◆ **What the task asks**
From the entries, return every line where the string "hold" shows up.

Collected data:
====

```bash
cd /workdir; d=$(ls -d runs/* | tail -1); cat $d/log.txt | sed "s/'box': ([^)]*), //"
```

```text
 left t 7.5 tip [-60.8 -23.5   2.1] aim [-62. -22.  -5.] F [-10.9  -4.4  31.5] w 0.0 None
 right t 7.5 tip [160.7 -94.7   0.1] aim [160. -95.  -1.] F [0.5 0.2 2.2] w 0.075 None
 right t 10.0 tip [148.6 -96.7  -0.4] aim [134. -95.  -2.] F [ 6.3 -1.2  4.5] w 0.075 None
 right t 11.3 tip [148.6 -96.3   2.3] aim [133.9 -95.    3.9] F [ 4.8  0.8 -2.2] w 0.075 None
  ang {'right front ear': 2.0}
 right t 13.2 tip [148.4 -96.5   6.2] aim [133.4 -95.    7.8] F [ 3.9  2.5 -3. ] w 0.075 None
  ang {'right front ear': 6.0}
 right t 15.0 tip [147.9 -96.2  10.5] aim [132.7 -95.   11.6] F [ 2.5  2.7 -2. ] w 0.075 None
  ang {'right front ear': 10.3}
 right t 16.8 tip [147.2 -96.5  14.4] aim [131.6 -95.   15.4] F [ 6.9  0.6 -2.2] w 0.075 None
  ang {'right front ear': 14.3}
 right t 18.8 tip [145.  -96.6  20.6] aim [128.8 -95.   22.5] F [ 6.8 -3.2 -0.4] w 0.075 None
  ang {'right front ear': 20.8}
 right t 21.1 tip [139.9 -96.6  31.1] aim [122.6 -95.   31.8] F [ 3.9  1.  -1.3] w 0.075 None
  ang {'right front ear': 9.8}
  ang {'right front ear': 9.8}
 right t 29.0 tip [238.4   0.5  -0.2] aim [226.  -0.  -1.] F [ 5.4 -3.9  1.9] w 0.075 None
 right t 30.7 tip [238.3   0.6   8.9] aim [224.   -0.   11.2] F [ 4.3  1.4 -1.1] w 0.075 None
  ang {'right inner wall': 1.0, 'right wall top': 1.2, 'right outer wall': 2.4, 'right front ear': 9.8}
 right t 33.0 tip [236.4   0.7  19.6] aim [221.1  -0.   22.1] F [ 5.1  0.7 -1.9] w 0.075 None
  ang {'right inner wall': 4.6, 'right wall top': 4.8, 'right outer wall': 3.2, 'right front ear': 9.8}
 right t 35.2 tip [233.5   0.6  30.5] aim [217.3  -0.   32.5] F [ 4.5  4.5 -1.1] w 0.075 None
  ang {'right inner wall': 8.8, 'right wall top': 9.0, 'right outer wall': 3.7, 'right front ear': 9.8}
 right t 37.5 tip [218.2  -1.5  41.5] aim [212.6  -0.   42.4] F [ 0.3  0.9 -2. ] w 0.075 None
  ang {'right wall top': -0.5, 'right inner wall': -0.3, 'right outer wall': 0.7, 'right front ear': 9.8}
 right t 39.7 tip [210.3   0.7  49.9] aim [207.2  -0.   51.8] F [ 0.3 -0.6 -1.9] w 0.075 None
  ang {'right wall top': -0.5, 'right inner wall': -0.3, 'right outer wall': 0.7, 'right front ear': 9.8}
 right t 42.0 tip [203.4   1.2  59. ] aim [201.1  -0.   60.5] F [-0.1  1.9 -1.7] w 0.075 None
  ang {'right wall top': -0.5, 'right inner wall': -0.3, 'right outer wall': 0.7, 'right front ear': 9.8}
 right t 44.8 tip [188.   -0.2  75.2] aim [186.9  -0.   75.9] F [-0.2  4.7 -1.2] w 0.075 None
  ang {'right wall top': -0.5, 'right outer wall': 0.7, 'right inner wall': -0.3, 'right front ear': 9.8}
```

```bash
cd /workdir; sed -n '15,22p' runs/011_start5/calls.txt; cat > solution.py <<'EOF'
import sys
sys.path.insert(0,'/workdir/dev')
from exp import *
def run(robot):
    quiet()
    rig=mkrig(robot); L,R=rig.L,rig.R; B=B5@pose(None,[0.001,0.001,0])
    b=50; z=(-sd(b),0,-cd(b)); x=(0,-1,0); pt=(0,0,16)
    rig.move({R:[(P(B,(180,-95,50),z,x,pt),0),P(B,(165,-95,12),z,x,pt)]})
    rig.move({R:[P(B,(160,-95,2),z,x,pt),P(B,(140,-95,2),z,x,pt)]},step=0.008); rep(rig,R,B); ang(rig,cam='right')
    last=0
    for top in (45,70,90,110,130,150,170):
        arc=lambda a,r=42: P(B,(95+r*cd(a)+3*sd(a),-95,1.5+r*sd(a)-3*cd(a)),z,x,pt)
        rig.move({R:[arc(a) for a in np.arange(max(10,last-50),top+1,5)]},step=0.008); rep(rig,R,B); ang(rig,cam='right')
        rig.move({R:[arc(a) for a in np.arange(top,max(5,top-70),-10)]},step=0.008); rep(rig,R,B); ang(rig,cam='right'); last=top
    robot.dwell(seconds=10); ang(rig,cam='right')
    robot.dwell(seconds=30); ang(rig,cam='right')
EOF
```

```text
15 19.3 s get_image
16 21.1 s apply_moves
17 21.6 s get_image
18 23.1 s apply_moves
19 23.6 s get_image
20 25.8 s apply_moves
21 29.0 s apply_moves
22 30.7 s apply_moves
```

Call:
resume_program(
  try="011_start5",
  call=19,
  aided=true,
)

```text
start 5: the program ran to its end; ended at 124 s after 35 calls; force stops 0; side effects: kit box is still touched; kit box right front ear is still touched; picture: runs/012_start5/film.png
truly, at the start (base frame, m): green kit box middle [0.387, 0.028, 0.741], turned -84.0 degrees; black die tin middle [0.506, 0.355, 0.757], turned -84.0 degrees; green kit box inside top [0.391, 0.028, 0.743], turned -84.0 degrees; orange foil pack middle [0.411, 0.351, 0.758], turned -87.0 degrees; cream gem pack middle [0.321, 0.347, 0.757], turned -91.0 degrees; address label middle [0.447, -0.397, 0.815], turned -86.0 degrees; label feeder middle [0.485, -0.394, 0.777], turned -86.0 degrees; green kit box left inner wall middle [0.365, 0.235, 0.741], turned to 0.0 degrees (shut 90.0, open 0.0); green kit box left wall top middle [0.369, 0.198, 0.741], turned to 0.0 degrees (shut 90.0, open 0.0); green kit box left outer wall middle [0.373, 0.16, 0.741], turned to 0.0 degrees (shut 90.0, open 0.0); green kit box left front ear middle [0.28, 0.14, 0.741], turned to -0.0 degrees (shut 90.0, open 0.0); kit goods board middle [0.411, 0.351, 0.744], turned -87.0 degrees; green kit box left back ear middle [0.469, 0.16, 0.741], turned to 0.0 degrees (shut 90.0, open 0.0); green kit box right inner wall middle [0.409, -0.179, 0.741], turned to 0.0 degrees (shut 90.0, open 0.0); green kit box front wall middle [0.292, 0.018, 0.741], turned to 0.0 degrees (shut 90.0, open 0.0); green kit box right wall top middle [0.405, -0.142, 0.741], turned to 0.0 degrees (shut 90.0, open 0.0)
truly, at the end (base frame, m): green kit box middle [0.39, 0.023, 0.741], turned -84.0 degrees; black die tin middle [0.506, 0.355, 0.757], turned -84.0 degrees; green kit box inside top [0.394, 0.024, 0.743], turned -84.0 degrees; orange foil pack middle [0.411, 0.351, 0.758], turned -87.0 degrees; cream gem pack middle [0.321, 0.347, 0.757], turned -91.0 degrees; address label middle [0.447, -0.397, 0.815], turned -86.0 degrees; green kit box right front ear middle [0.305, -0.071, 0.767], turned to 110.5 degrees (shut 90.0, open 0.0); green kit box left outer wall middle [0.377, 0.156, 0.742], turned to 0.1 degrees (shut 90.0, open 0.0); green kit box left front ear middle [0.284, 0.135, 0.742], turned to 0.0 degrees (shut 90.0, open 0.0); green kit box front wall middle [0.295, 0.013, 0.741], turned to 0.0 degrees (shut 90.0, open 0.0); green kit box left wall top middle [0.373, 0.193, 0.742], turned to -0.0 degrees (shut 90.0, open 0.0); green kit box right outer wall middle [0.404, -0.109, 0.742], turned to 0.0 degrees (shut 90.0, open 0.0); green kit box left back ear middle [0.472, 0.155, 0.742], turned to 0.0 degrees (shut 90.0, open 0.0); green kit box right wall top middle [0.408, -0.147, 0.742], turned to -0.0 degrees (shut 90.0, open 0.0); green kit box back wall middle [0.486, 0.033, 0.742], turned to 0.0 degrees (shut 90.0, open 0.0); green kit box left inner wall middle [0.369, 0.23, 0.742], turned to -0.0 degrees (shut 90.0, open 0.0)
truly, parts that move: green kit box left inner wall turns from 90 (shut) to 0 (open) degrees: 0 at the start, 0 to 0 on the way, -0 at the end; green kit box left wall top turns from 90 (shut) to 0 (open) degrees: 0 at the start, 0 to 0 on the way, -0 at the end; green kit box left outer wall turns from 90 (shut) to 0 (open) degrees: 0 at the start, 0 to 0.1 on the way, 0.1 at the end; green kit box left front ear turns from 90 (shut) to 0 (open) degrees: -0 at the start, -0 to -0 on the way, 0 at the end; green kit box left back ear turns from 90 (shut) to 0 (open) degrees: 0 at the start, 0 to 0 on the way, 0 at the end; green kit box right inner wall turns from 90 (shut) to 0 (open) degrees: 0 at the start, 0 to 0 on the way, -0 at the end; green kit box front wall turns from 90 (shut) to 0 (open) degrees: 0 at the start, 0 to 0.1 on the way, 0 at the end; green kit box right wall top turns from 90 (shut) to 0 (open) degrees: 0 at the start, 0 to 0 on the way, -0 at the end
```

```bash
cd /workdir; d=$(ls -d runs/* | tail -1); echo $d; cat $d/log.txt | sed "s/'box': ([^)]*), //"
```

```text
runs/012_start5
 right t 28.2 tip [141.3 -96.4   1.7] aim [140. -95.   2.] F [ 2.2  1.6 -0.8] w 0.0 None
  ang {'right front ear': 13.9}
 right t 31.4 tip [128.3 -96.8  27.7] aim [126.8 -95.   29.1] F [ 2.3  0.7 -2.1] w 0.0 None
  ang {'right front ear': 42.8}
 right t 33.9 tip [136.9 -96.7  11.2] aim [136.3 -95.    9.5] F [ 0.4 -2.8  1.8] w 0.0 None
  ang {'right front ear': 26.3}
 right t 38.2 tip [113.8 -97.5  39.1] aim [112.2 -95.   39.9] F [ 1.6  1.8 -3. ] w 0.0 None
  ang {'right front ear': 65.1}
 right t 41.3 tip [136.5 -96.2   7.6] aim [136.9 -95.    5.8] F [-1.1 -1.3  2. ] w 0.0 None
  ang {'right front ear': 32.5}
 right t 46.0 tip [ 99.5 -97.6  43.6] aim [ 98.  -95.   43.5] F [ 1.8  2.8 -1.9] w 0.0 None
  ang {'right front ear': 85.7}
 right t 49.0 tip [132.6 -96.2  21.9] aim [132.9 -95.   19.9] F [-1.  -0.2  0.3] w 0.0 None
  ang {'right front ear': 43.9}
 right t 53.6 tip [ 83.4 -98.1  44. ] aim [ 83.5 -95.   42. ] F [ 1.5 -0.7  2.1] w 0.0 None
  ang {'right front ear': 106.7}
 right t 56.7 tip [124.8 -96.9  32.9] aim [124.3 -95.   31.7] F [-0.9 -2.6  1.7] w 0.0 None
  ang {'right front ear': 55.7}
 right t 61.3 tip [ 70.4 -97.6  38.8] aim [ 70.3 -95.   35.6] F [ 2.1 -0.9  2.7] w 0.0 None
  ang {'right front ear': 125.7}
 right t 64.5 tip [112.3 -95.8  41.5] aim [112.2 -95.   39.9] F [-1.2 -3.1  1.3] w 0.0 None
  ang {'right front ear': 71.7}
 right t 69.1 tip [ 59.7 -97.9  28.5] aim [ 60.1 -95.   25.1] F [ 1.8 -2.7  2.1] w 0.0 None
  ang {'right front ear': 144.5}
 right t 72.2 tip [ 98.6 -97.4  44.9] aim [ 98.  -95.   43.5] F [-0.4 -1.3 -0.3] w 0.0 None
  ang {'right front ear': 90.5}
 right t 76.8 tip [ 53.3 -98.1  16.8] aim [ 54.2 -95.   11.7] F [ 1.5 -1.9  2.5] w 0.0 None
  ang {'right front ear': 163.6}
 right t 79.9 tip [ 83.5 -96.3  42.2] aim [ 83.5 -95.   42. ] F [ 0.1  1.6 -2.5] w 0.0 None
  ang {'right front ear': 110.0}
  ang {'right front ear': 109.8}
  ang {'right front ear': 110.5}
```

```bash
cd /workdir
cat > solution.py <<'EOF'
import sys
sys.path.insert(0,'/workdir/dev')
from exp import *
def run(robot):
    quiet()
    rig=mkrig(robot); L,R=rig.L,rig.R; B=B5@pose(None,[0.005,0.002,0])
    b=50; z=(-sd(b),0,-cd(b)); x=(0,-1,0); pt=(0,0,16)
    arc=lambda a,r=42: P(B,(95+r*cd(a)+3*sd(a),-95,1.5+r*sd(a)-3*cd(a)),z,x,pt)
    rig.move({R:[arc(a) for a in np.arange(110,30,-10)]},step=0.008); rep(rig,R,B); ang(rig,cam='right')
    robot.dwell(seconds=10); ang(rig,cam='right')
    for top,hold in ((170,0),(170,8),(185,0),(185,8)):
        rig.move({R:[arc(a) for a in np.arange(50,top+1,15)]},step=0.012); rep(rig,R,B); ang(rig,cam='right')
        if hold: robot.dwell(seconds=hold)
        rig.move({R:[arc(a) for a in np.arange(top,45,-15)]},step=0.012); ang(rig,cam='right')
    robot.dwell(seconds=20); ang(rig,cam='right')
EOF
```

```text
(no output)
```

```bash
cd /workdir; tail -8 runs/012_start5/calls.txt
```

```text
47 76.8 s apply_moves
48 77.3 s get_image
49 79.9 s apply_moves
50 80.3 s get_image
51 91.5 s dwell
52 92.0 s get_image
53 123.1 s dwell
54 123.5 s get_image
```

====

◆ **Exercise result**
    for top,hold in ((170,0),(170,8),(185,0),(185,8)):
        if hold: robot.dwell(seconds=hold)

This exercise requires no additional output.